Impact of neutrino properties on the estimation of inflationary parameters from current and future observations
Martina Gerbino, Katherine Freese, Sunny Vagnozzi, Massimiliano Lattanzi, Olga Mena, Elena Giusarma, Shirley Ho
TL;DR
This paper analyzes how uncertainties in neutrino properties bias the estimation of inflationary parameters from CMB and BAO data. Using Bayesian MCMC with exact NH/IH hierarchies and alternative approximations, it shows that $M_ u$ and $N_ ext{eff}$ can shift the scalar spectral index $n_s$ by up to ~0.8$\sigma$ under nonstandard priors, though current data largely suppress these shifts, especially when BAO are included. The hierarchy itself has negligible impact, while improper minimal-mass priors (e.g., $M_ u=0$) can bias results; forecasts for COrE and Stage-IV indicate persistent, but manageable, neutrino-induced shifts in $n_s$ that could affect inflation-model discrimination. The work emphasizes the importance of marginalizing over neutrino properties in precision cosmology and demonstrates how neutrino physics can influence the interpretation of inflationary potentials in models like Natural Inflation and Higgs-like scenarios. Overall, careful treatment of neutrino sector uncertainties is crucial for robust constraints on inflation from future cosmological data.
Abstract
We study the impact of assumptions about neutrino properties on the estimation of inflationary parameters from cosmological data, with a specific focus on the allowed contours in the $n_s/r$ plane. We study the following neutrino properties: (i) the total neutrino mass $ M_ν=\sum_i m_i$; (ii) the number of relativistic degrees of freedom $N_{eff}$; and (iii) the neutrino hierarchy: whereas previous literature assumed 3 degenerate neutrino masses or two massless neutrino species (that do not match neutrino oscillation data), we study the cases of normal and inverted hierarchy. Our basic result is that these three neutrino properties induce $< 1 σ$ shift of the probability contours in the $n_s/r$ plane with both current or upcoming data.
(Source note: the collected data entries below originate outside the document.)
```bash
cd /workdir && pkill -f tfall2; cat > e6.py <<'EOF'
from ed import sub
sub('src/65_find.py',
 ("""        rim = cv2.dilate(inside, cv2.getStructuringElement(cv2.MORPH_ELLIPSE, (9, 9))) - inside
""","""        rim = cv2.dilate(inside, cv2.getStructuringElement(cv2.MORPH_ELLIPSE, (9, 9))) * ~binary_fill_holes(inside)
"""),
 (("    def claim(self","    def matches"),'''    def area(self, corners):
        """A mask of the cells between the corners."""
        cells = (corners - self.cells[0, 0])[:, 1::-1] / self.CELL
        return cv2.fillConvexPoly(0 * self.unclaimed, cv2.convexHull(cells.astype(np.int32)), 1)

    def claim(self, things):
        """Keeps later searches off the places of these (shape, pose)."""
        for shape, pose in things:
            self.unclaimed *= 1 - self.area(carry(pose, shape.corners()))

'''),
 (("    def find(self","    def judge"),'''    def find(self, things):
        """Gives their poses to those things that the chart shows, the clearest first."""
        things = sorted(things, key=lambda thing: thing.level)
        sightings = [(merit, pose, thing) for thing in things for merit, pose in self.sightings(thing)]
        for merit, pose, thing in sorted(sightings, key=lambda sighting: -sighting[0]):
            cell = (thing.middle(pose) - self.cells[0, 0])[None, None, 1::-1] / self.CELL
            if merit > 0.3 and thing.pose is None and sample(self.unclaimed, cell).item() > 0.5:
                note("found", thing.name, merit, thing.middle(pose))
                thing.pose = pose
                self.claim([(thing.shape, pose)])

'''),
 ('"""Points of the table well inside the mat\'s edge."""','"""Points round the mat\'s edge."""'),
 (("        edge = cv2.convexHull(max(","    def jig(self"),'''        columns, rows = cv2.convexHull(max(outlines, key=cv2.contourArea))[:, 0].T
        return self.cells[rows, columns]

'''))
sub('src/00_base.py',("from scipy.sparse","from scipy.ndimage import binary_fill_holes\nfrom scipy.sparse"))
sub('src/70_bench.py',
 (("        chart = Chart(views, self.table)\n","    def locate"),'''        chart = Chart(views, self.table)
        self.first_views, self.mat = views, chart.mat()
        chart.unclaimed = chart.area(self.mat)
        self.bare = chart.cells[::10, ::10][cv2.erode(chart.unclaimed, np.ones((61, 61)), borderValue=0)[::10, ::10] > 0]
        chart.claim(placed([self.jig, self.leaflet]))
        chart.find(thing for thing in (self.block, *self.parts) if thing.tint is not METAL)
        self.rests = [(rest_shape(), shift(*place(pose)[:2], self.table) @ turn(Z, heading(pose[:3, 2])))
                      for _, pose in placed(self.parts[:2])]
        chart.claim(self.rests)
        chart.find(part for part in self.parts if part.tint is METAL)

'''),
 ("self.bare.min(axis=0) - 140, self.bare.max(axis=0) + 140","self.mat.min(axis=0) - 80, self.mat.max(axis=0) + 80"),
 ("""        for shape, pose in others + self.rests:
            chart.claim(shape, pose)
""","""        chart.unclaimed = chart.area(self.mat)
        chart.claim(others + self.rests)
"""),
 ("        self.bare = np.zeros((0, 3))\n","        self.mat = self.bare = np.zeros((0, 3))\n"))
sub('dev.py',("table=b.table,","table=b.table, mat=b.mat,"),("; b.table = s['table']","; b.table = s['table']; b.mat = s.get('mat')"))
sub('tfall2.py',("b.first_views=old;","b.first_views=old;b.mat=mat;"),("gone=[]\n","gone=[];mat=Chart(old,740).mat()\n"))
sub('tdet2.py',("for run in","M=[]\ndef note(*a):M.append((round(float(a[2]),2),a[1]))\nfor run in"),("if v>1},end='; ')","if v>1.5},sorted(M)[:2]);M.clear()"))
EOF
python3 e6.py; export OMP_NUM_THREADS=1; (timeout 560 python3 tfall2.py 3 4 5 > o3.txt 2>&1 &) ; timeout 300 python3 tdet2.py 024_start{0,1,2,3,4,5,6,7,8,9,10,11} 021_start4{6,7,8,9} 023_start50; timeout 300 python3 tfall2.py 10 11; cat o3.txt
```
We find that the choice of neutrino hierarchy has a negligible impact. However, the minimal cutoff on the total neutrino mass $M_{ν,{min}}=0 $ that accompanies previous works using the degenerate hierarchy does introduce biases in the $n_s/r$ plane and should be replaced by $M_{ν,min}= 0.059$ eV as required by oscillation data. Using current CMB data from Planck and Bicep/Keck, marginalizing over $ M_ν$ and over $r$ can lead to a shift in the mean value of $n_s$ of $\sim0.3σ$ towards lower values. However, once BAO measurements are included, the standard contours in the $n_s/r$ plane are basically reproduced. Larger shifts of the contours in the $n_s/r$ plane (up to 0.8$σ$) arise for nonstandard values of $N_{eff}$. We also provide forecasts for the future CMB experiments COrE and Stage-IV and show that the incomplete knowledge of neutrino properties, taken into account by a marginalization over $M_ν$, could induce a shift of $\sim0.4σ$ towards lower values in the determination of $n_s$ (or a $\sim 0.8σ$ shift if one marginalizes over $N_{eff}$). Comparison to specific inflationary models is shown.